Once her son helped her send the practice a photograph, she was sent compression stockings in the mail, which she may not be able to put on herself.
An 82-year-old disabled man told Healthwatch the earliest appointment for pressure sores and a fungal infection on his foot was in 26 days.
He said: “Fortunately, I have an alternative option to get professional medical examination before my foot infection is left to fester for 26 days.”
The report calls for extra surgery sessions to be added when backlogs arise and for GPs at hubs and walk-in clinics to be able to refer patients directly to specialists.
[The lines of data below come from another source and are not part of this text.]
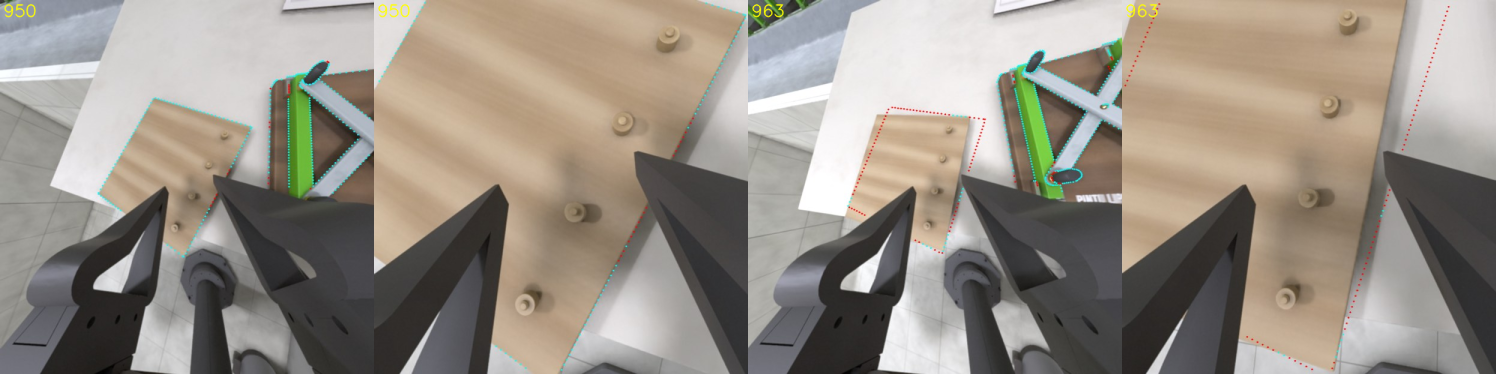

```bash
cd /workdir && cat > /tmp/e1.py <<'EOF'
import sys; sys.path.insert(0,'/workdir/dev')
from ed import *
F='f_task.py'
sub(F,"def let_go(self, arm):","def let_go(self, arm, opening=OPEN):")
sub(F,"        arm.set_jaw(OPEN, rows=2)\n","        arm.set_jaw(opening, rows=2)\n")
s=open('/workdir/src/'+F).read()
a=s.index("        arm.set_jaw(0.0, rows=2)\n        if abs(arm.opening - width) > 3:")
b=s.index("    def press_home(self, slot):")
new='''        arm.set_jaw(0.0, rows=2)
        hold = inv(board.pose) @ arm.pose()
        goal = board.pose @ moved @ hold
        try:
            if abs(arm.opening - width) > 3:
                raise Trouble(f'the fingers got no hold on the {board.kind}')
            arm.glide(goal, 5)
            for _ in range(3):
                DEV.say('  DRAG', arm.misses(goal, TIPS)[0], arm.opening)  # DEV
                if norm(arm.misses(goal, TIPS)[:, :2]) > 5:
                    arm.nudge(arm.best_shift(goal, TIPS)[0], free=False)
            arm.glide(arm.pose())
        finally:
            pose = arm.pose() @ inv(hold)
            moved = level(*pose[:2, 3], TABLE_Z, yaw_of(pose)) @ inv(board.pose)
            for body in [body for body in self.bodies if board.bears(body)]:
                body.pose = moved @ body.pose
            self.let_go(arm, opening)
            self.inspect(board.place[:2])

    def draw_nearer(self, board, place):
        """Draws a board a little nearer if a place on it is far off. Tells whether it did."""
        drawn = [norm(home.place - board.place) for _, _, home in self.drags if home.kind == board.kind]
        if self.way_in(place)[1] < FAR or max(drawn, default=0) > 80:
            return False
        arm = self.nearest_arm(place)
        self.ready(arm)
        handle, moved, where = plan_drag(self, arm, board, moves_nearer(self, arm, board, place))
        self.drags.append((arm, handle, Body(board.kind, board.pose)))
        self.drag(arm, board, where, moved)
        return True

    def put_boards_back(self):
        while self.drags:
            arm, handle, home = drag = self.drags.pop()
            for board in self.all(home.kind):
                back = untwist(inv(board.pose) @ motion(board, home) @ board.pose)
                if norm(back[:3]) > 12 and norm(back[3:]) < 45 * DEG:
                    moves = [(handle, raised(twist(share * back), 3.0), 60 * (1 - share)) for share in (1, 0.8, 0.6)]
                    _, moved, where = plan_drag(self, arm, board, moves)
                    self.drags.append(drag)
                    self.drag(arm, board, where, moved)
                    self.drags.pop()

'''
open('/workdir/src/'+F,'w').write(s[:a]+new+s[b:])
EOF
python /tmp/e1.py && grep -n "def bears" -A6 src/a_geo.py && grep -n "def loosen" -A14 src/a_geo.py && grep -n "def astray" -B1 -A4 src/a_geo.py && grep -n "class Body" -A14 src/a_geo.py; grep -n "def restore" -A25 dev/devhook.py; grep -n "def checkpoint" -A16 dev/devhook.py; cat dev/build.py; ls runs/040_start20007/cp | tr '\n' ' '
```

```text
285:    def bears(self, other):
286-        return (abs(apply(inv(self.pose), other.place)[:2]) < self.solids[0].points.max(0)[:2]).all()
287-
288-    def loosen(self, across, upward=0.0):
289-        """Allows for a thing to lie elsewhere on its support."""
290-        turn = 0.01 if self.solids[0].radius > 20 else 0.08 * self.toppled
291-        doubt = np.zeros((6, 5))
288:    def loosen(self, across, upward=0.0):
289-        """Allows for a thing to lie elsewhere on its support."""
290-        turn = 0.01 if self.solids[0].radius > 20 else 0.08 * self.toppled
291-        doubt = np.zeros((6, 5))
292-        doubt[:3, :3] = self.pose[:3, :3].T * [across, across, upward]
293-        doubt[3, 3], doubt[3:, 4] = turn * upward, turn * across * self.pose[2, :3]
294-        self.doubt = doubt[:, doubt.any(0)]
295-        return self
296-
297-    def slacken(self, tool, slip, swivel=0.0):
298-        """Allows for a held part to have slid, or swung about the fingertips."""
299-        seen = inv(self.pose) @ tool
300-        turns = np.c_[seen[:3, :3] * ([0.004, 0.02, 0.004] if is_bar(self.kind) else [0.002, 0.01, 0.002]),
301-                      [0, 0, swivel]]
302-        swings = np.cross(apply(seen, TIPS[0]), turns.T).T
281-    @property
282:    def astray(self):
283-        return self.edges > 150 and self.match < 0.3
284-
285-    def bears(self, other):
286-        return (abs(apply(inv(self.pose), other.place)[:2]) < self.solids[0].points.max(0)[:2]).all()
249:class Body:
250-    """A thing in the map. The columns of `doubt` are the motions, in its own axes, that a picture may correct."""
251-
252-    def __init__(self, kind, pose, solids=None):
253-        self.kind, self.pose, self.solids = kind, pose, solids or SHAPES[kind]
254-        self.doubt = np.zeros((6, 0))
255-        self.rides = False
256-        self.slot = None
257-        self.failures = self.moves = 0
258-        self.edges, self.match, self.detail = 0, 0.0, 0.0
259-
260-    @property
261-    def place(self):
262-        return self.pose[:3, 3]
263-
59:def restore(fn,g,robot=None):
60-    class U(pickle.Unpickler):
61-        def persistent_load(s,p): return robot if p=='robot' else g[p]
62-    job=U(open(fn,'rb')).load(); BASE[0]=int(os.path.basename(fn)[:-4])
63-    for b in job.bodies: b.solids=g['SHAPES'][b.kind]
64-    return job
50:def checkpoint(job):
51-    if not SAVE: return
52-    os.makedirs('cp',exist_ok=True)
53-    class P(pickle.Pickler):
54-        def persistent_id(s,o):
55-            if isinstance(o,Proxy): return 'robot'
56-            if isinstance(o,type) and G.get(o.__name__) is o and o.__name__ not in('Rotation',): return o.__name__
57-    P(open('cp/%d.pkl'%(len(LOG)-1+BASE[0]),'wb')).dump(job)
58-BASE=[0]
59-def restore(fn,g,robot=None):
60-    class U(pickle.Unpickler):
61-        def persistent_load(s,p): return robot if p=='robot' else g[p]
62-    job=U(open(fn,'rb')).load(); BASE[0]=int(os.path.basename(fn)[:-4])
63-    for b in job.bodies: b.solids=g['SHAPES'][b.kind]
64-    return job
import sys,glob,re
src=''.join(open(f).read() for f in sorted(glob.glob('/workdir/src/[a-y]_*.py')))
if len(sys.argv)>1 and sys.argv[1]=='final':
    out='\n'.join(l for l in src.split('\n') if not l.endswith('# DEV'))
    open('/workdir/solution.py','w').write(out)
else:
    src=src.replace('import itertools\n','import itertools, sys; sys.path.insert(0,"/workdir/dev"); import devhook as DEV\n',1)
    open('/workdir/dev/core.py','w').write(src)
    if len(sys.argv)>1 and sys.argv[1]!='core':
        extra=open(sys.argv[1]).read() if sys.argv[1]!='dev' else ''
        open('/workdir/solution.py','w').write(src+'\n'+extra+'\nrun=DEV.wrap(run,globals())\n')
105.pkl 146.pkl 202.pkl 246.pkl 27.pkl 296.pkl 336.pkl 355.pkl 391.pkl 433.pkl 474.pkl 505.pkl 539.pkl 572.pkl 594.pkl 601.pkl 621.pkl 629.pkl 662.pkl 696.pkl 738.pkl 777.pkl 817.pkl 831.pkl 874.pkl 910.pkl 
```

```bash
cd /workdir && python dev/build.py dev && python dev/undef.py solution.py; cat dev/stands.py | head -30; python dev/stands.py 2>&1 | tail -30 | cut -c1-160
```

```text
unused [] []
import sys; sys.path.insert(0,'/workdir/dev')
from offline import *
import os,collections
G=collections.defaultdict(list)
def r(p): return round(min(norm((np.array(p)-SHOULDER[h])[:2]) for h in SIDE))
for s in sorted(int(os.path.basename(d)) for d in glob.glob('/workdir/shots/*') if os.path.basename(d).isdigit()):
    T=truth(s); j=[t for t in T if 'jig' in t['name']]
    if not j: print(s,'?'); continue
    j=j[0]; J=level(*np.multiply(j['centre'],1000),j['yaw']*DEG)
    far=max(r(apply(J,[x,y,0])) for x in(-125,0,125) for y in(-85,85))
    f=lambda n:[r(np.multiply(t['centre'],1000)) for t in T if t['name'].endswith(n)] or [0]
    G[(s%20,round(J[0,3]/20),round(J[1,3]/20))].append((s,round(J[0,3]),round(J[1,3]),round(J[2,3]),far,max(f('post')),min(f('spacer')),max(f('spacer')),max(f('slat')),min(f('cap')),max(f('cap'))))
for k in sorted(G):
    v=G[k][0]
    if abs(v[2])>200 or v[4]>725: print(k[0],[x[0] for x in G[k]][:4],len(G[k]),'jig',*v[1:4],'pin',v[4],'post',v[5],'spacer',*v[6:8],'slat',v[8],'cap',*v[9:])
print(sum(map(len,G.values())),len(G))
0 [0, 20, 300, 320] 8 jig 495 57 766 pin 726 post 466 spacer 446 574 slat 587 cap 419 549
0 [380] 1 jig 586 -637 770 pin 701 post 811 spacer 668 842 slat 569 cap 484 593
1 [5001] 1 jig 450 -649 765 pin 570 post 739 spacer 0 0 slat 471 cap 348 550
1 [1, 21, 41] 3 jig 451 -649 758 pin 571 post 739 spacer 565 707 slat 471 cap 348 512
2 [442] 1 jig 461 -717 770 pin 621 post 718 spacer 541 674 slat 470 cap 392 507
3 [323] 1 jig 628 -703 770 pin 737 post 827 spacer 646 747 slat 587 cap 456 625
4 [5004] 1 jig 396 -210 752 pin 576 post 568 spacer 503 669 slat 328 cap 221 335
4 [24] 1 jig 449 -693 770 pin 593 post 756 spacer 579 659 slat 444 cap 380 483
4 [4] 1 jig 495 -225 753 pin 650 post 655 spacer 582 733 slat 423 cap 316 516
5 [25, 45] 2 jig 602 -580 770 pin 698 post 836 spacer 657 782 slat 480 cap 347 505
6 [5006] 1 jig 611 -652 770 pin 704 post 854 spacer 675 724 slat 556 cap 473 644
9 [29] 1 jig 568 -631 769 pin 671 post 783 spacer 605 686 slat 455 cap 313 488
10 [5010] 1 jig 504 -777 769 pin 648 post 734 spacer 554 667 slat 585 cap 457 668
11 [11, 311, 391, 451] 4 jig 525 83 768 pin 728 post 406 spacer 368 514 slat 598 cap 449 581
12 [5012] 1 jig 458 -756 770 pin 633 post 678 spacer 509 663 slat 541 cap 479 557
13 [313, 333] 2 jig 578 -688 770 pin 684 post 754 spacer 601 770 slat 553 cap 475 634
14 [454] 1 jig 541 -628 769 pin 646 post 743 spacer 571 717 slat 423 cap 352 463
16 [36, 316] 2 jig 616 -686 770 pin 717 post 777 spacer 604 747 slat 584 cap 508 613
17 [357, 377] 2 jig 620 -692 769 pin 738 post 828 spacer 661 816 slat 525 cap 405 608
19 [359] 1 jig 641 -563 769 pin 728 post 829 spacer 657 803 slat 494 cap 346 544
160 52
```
At the Outer North East London Joint Health Overview & Scrutiny Committee in June this year, North East London CCG chair Dr Jagan John admitted there is a lot of “confusion” in the system over what services are face-to-face now.
He added: “We need to do a collective effort across the whole of North East London so that patients understand what the offer is and how they can access healthcare in general and the wider system.”